Os alojamentos não tinham água potável, chuveiro, lavatório, nem depósito de lixo. Os homens faziam as necessidades na mata, e um deles relatou que vira diversos trabalhadores adoecerem sem receber qualquer tratamento, apoio humanitário ou transporte para posto de saúde da região.

“Ao chegar ao alojamento e frente de trabalho ‘Ferraz’, a equipe da Fiscalização deparou-se com o trabalhador E. A. M. sofrendo seguidas convulsões decorrentes de epilepsia, sem que recebesse qualquer socorro por parte da All. A auditora fiscal do Trabalho Teresinha Aparecida Dias Ramos, médica do Trabalho e socorrista, integrante da equipe, prestou atendimento de emergência ao trabalhador”, relatou o procurador do Trabalho João Filipe Moreira Lacerda Sabino, representante do MPT-SP na ação civil. O funcionário em questão foi levado pela equipe de resgate a um hospital no Grajaú, em São Paulo, onde ficou internado por 6 dias.

Responsabilização

Os homens resgatados trabalhavam na conservação de linhas férreas exploradas e mantidas pela All América Latina, concessionária de serviço público. Em defesa própria, a All alegou que as irregularidades encontradas são incomuns e de responsabilidade somente da Prumo Engenharia, empresa terceirizada pela All que aliciara os trabalhadores na Bahia e em São Paulo. Entretanto, a decisão reconheceu expressamente a responsabilidade da All América por sua cadeia produtiva, enfatizando que a companhia tem o dever de fiscalizar o cumprimento da legislação por suas terceirizadas.

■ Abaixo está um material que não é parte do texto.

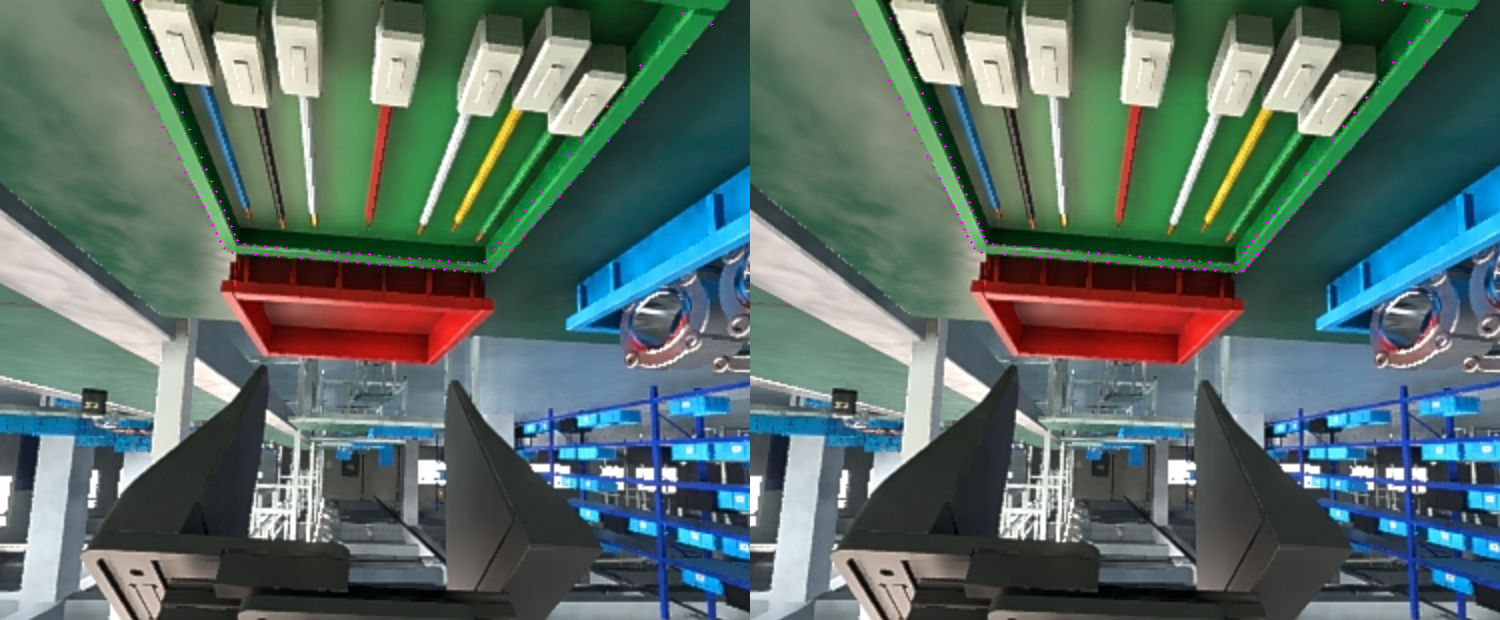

Os depoimentos dos trabalhadores revelaram também que a Prumo retinha as Carteiras de Trabalho e Previdência Social (CTPS) de trabalhadores quando eram admitidos. As carteiras foram encontradas e apreendidas pelos fiscais do Trabalho no alojamento situado na área urbana de Embu-Guaçu, em posse de Elder Gustavo Bruno, funcionário da Prumo.

Na decisão judicial, a juíza do Trabalho Maria José Bighetti Ordoño Rebello determinou, além da multa de R$ 15 milhões por dano moral coletivo, o cumprimento de 40 obrigações de fazer e não fazer, para que a All regularize a situação trabalhista de todos os empregados, terceirizados ou não, corrija os locais de trabalho de acordo com as normas de segurança e higiene vigentes, e que forneça meios de transporte, equipamento e alimentação adequados.  Caso a empresa não cumpra as obrigações, terá de pagar R$ 100 mil reais por trabalhador prejudicado. A empresa é também obrigada a fiscalizar toda a sua cadeia de prestação de serviços em busca de irregularidades trabalhistas, sob pena de multa de 100 mil reais. Todos os valores são revertidos ao Fundo de Amparo ao Trabalhador (FAT).

Informações são da Assessoria de Comunicação Social do Ministério Público do Trabalho da 2ª Região.